Sesampainya dirumah, aku duduk di teras sambil memandang bintang dan berkhayal andaikan aku bisa seperti Iskandar Widjaja, pasti ayah ibuku di surga bangga padaku. “Ilda..Ilda..!” teriak seseorang membuyarkan lamunanku. Terlihat Keyla berlari kearahku seraya membawa secarik kertas “Apa itu?” tanyaku “ini formulir pendaftaran Cempaka Music School, kau bisa mengikutinya.” Jawabnya “Tapi..” “Sudahlah, ikuti saja, kulihat kau berbakat. Kau pasti diterima” potongnya “Bagaimana dengan biayanya?” tanyaku khawatir “Ini adalah jalur beasiswa, jika kau lolos kau bebas dari segala biaya bahkan kau akan diberi alat musik baru sesuai bakatmu” “kalau aku tidak lolos?” “Jangan pesimis, coba saja dulu. Jika tidak lolos, masih ada lain waktu kan?” “Baiklah, akan kucoba” “oke, sekarang aku temani kau latihan, supaya kau bisa lolos besok.” Aku menjawabnya hanya dengan senyuman. Malam itu kuhabiskan dengan berlatih, membawakan lagu klasik karya Bethoven dan Mozart. Tentu saja ditemani Keyla.
Keesokan harinya..
Keyl, bagaimana kalau aku tidak lolos?.”
“kau belum mencobanya, aku yakin kau lolos.” Ujar Keyla meyakinkanku.
“Selanjutnya, Chafrilda Utmi!” teriak seorang juri. “Doakan aku Keyl!.” “Pasti!.” jawab Keyla mantab. Aku masuk ke dalam ruangan tes, hanya ada aku dan 3 juri disitu. Setelah dipersilahkan aku memainkan biolaku, jari-jariku menari indah di setiap dentingan senar biolaku. 3 menit selesai, dan sekarang tinggal mendengar keputusan dari para juri...

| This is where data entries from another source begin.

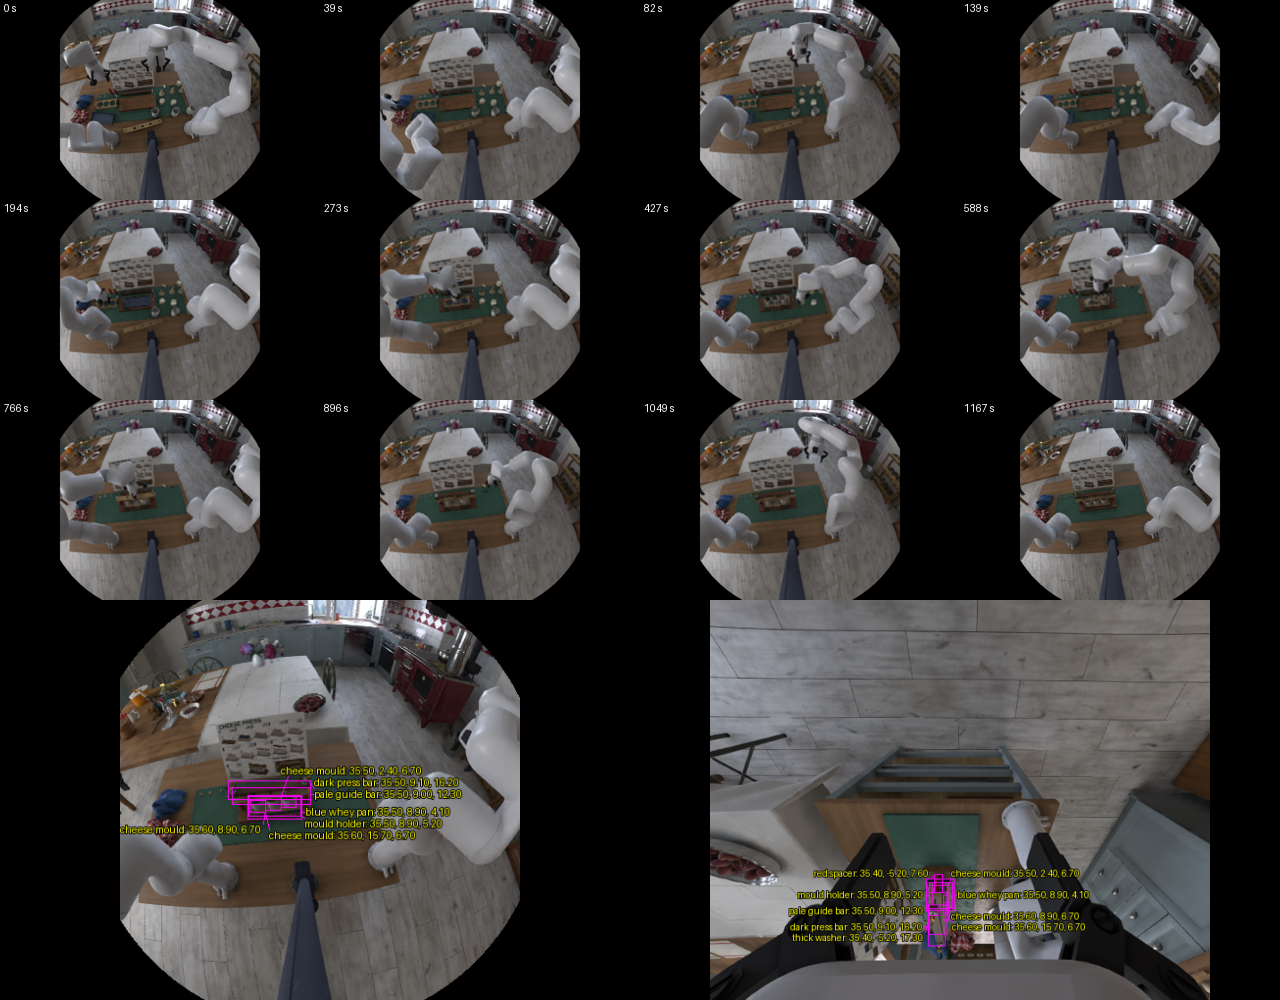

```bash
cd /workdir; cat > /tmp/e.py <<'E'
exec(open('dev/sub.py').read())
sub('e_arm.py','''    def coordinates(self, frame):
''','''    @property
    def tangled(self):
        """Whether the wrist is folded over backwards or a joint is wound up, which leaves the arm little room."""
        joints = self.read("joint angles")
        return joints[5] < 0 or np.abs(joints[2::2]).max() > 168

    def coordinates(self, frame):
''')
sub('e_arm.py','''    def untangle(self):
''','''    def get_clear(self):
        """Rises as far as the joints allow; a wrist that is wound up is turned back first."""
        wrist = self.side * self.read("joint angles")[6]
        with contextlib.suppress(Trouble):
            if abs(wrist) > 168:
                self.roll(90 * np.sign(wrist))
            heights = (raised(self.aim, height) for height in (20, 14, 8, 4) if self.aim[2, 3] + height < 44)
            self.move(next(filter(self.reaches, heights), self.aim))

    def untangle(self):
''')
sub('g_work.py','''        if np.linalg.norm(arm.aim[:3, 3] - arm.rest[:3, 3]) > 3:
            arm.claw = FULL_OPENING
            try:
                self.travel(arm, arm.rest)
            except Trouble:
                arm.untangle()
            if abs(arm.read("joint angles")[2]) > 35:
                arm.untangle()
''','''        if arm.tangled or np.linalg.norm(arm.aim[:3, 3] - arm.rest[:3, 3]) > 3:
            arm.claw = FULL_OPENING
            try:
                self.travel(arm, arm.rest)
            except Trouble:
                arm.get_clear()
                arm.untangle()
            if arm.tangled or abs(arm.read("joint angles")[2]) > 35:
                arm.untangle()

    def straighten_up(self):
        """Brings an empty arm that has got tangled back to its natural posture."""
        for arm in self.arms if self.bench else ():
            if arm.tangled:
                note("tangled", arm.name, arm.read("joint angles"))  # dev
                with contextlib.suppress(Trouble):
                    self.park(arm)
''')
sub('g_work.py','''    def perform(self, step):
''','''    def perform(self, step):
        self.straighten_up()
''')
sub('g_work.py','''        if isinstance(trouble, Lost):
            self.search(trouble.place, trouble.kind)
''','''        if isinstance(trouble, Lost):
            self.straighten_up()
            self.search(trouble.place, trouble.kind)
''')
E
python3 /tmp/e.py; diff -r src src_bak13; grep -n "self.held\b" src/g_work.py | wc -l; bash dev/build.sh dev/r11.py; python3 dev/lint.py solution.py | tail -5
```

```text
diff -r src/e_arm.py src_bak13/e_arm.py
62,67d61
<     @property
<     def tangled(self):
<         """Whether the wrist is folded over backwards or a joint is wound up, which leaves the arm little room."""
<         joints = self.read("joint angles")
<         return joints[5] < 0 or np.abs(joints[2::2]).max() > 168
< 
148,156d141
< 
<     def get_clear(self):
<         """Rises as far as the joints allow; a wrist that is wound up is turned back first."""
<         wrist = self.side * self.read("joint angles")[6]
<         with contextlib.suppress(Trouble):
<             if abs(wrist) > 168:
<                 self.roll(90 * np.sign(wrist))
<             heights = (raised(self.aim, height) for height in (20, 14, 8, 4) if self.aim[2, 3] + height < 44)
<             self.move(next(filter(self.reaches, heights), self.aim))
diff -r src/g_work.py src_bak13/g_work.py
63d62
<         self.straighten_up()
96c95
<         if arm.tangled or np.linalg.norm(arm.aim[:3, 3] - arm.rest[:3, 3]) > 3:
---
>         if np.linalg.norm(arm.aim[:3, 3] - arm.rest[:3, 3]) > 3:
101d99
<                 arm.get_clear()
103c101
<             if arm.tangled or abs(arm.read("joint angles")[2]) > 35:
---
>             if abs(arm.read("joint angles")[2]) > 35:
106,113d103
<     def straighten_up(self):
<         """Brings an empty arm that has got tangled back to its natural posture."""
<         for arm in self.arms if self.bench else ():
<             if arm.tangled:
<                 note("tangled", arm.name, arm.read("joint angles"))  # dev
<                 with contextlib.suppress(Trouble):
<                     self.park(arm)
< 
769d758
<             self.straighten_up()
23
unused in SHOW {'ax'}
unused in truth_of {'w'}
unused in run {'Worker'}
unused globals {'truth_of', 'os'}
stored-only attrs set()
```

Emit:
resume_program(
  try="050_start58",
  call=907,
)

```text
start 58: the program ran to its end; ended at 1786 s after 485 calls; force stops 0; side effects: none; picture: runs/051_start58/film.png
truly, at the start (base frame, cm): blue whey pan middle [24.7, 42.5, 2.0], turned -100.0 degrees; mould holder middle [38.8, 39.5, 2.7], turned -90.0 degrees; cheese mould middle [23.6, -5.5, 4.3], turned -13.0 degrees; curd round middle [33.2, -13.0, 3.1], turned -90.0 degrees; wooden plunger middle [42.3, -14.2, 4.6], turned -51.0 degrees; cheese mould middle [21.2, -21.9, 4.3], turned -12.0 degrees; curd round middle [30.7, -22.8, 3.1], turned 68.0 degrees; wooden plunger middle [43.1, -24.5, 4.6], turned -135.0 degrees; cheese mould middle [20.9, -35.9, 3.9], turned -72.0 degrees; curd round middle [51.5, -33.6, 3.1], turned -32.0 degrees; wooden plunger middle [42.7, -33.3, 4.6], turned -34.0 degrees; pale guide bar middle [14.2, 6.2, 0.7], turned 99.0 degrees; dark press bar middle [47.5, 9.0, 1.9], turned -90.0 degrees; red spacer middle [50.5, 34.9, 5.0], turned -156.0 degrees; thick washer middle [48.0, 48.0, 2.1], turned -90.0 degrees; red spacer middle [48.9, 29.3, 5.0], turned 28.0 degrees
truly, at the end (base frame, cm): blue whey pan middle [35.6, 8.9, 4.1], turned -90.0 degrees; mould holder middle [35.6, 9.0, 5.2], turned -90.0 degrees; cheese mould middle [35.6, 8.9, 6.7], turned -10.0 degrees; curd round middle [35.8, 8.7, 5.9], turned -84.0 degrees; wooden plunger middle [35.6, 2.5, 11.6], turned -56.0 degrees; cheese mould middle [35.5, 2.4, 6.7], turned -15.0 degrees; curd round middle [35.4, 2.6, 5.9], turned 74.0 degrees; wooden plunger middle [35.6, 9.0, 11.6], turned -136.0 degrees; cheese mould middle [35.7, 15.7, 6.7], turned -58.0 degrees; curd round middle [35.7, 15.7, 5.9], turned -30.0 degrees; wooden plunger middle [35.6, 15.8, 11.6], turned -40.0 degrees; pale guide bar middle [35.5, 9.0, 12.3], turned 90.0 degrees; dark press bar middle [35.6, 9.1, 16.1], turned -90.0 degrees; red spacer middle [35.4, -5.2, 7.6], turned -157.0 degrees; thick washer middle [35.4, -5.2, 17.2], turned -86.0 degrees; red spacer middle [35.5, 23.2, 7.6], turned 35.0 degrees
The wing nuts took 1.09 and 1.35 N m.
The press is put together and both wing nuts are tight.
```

“Hai sobat, mengapa mukamu sedih? Apakah kau tidak lolos?.” tanya Keyla, aku tak menjawab. “Sudahlah, masih ada lain waktu.” lanjut Keyla sambil menenangkanku. “tidak Keyla.. Aku..aku.. LOLOS!” “apa? Benarkah? Lalu mengapa tadi wajahmu terlihat sedih?” “Aku hanya ingin mengerjaimu.” Kataku sambil tersenyum geli.  “Dasar kau Ilda, awas kau aku gelitik sampai menangis.” “Tidak Keyla! Ampun!!” canda kami sambil meninggalkan Cempaka Music School.
Senin, 15 Juli  2000
Hari ini, hari pertama aku masuk ke sekolah baruku, Cempaka Music School. Aku tidak bisa membayangkan suasana disana nanti, tanpa Keyla. Ya, sekarang Keyla akan melanjutkan SMP nya ke Surabaya. Meninggalkanku sendiri di tepian kota Jakarta ini, terkadang aku rindu dengannya. Bagaimanapun, dia yang membuat aku semangat melanjutkan impianku ini.
“Uh, sampai juga..” ujarku sambil mengatur nafas sesudah berlari karena takut terlambat. Disini mungkin aku akan menemukan teman-teman baru. Namun, semua itu tidak akan membuatku melupakanmu, Keyla..
Ahad, 01 April 2012
Hari demi hari kulalui, tak terasa sudah 18  tahun aku setia dengan biolaku. Dengannya,  sekarang aku sudah mengantongi berpuluh-puluh penghargaan baik tingkat daerah ataupun tingkat nasional. Aku sekarang bergabung dengan Jakarta Symphony dan biasa mengisi acara musik di Titan Teater Jakarta.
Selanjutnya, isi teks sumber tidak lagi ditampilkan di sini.